Colorado Springs, Colo. -- A University of California at Berkeley team responsible for the TinyOS embedded operating system has formed a company to provide software intelligence to ZigBee and other wireless sensor networks. Arch Rock Corp.'s Primer Pack environment builds on middleware work done at Berkeley on three generations of "motes"--sensor nodes designed into meshes that use TinyOS 2 for self-discovery and monitoring. The work also included a dedicated database called TinyDB, used in making sensor information available through Web services via an application-layer language like the Extensible Markup Language.
Those roots give Arch Rock a natural bias toward the open-source software community, said CEO Roland Acra, the former head of router startup Procket Networks. Acra said Primer Pack is based on BSD source code. "We have developed optimized versions of the TinyOS and TinyDB environments," Acra said. "But we intend to be responsible members of the open-source community, which is important as open-source tools move into the industrial and factory automation worlds."
Some developers may elect to use the software environment for motes without adopting Arch Rock's own hardware nodes. Aginova Inc., a New Jersey-based system integrator developing software for wireless sensor nets, is doing just that. "We have been using the Layer 7 features of Primer Pack first, because we have our own custom motes," said Bikash Sabuta, chief technology officer of Aginova. "We intend to use Layer 4 addressability when we integrate Arch Rock into our own product, but that involves a little more work."
Sabuta said that the reputation of the TinyOS and TinyDB team has given Arch Rock visibility in the sensor network development community. David Culler and Wei Hong, veterans of the Intel Research Lab at Berkeley, co-founded Arch Rock a year ago with funding from Intel Capital, Shasta Ventures and New Enterprise Associates.
Culler said that the limitations of traditional 802.15.4 networks became evident during the research work at Berkeley. Sensor nets often dwell in a world of their own, so addressability using Internet Protocol addresses or higher-layer service-oriented architecture tools has not been a primary focus in the past. If sensor networks are going to be a part of the IT infrastructure, Culler said, that has to change.

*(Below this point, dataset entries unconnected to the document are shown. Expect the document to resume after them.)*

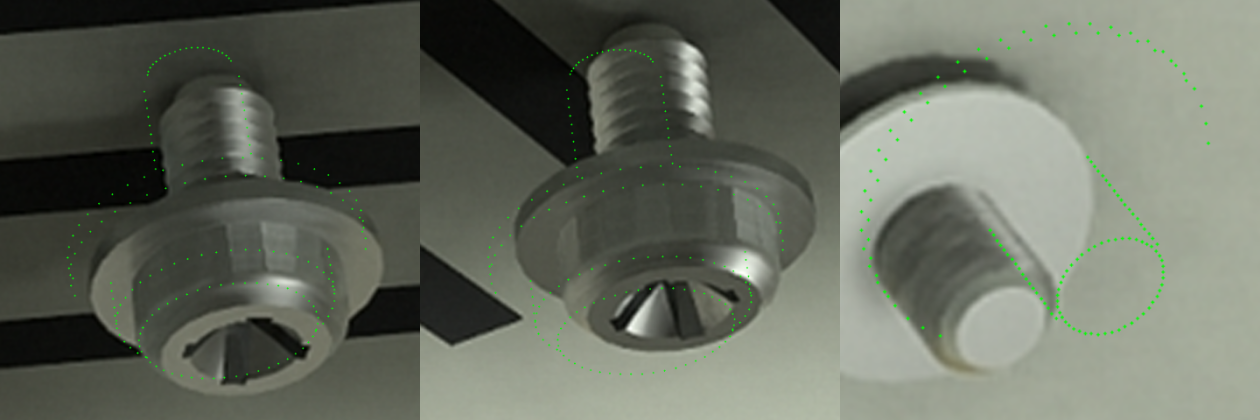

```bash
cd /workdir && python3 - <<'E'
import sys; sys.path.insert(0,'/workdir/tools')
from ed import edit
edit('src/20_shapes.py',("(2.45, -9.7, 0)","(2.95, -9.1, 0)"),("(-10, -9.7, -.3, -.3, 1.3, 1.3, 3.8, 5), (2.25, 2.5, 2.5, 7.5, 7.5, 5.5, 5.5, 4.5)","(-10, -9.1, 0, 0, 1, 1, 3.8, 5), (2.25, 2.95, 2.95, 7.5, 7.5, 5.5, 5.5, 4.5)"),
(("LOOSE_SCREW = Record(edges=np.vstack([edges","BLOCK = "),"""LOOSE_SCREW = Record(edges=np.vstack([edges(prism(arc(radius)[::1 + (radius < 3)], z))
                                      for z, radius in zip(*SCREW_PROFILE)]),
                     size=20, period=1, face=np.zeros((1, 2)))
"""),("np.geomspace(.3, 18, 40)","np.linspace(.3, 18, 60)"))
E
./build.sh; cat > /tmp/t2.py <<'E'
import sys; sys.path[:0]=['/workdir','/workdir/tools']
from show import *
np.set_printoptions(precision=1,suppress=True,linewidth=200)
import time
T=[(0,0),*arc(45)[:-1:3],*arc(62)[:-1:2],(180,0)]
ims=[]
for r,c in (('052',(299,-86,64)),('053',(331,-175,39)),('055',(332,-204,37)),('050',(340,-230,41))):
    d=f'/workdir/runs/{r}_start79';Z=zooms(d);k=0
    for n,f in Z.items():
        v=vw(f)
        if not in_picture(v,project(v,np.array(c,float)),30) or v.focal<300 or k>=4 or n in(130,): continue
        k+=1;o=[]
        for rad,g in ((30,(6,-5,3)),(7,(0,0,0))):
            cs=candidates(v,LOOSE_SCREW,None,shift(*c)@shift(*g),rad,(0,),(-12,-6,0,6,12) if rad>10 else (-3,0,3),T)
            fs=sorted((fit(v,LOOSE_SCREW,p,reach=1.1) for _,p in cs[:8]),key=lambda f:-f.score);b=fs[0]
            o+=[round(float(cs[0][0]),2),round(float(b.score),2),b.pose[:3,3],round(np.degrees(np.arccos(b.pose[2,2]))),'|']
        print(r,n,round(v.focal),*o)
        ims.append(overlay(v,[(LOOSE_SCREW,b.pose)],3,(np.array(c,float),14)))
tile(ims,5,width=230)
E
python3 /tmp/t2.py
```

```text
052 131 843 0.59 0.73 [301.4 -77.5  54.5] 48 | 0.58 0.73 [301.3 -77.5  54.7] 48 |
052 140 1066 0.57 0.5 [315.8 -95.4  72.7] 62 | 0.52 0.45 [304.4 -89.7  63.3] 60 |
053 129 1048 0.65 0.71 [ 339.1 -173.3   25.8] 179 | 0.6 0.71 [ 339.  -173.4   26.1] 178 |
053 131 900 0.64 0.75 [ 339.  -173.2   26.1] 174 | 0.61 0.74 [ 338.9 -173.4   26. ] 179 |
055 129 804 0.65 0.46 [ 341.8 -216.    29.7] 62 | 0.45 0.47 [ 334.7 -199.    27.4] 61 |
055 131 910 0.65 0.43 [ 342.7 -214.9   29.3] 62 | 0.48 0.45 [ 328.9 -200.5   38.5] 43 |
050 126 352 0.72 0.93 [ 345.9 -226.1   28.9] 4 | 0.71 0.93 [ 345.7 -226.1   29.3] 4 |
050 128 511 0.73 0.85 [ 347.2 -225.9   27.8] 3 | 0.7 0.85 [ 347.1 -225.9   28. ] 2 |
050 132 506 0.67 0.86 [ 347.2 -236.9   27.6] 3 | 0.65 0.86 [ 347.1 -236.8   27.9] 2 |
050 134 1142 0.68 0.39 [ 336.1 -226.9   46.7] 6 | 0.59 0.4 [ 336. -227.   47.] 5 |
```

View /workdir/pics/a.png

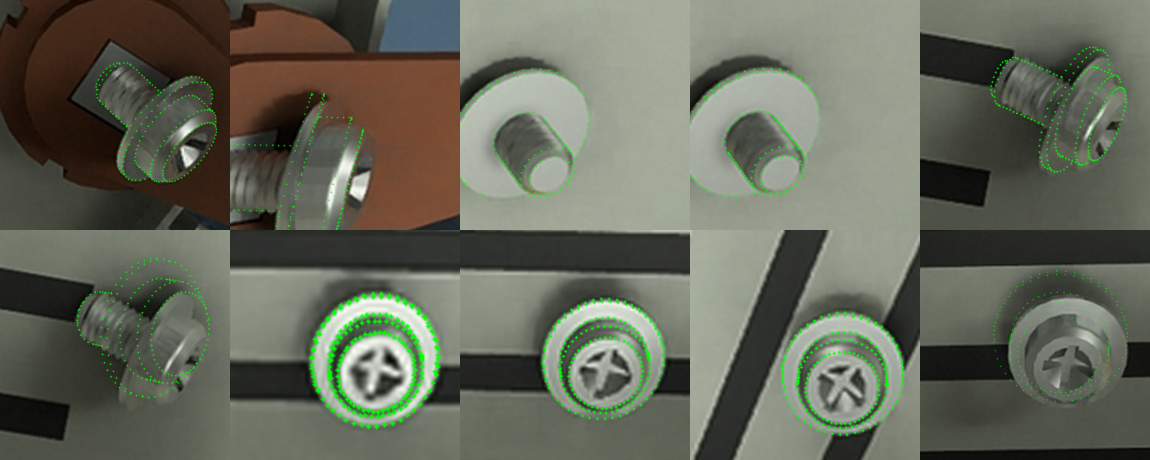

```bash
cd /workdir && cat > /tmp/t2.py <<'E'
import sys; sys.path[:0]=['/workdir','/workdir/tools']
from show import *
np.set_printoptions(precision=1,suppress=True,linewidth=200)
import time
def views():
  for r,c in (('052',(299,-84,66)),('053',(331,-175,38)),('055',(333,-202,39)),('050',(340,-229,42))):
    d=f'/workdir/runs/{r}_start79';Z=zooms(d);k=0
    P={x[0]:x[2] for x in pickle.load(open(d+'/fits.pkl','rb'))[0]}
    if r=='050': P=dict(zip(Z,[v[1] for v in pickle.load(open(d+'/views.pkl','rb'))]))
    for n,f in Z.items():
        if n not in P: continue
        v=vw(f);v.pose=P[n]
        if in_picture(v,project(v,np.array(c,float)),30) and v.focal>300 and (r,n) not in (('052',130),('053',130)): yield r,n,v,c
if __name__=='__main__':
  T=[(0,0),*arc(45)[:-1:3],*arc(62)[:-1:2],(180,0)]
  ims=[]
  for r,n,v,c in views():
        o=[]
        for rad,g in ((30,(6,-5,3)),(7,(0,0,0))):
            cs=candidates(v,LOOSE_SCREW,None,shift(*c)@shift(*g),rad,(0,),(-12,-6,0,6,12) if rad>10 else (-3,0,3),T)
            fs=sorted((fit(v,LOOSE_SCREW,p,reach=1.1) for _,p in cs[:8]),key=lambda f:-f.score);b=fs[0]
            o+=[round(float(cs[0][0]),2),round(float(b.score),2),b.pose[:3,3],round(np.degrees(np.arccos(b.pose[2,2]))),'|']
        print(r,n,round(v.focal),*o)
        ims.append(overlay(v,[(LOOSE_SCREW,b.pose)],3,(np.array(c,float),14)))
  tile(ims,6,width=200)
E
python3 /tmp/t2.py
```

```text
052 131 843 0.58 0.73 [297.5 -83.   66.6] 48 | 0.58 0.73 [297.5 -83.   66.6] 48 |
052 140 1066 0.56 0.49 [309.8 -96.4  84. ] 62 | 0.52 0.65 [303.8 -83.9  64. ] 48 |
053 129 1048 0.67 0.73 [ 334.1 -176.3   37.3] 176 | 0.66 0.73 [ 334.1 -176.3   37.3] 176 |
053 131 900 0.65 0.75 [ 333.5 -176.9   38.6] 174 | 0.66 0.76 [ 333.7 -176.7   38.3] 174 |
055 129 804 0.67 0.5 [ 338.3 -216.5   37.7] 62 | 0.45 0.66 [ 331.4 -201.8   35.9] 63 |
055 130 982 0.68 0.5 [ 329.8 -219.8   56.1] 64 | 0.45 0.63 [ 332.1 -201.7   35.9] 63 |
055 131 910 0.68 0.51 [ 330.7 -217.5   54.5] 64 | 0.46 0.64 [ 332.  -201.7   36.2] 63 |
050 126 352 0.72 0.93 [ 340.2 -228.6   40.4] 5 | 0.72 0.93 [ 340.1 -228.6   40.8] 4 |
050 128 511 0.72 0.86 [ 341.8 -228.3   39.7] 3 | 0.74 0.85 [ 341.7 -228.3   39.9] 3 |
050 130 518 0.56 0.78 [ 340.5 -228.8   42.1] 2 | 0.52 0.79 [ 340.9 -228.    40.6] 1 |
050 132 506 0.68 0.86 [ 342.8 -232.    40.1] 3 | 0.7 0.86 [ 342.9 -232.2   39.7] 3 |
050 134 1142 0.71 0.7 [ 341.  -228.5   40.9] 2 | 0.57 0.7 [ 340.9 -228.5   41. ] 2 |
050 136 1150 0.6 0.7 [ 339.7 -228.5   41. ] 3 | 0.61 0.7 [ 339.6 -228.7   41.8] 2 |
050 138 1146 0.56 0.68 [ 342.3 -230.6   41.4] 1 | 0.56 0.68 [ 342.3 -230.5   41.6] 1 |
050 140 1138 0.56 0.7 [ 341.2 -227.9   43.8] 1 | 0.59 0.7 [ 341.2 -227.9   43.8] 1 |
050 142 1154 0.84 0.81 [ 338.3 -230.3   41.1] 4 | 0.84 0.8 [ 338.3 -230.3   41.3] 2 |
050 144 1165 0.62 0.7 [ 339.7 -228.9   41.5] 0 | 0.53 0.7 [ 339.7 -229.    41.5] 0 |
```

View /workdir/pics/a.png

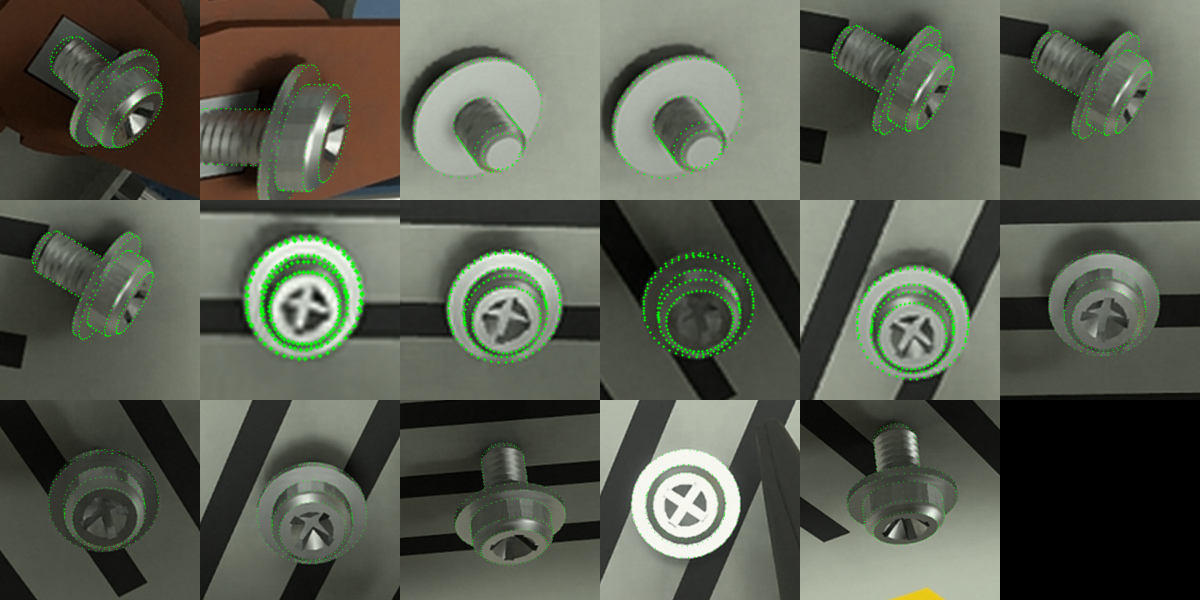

In the Berkeley motes model, a common design is used for a low-power sensor node and for a bridge node connecting a mesh network of motes to a gateway controller. TinyOS 2 is embedded in each of the nodes, and higher-layer services are added for addressing at Layers 4 and 7 of the Open Systems Interconnect protocol stack.
Arch Rock's integrated Primer Pack will be sold into several channels at once: system integrators, OEMs, enterprise application developers, wireless device developers and academic R&D organizations. The system includes a centralized gateway server, six sensor nodes and a bridge node. Each of the sensor nodes has an expansion port so that the physical-layer sensors can be extended without writing additional code. Application development can'take place on a Web services layer, while addressing, naming and browsing individual sensors take place on the IP layer.
Culler said the gateway server itself utilizes a layered software architecture. The highest layer provides the Web management system. The lowest layer provides gateway translations between the IP world and physical- and data-link protocols specific to 802.15.4. In between, a middleware layer supports commissioning, data management, monitoring and maintenance.
The nodes can be used for sensing environmental characteristics such as temperature, light and humidity. Simple high-layer commands can quickly change conditions, turning on a light, for example, as a door opens.
Arch Rock is shipping a six-node Primer Pack carrying a list price of $4,995. Additional nodes can be purchased for $275 each, and gateway server software licenses extend to 30 nodes.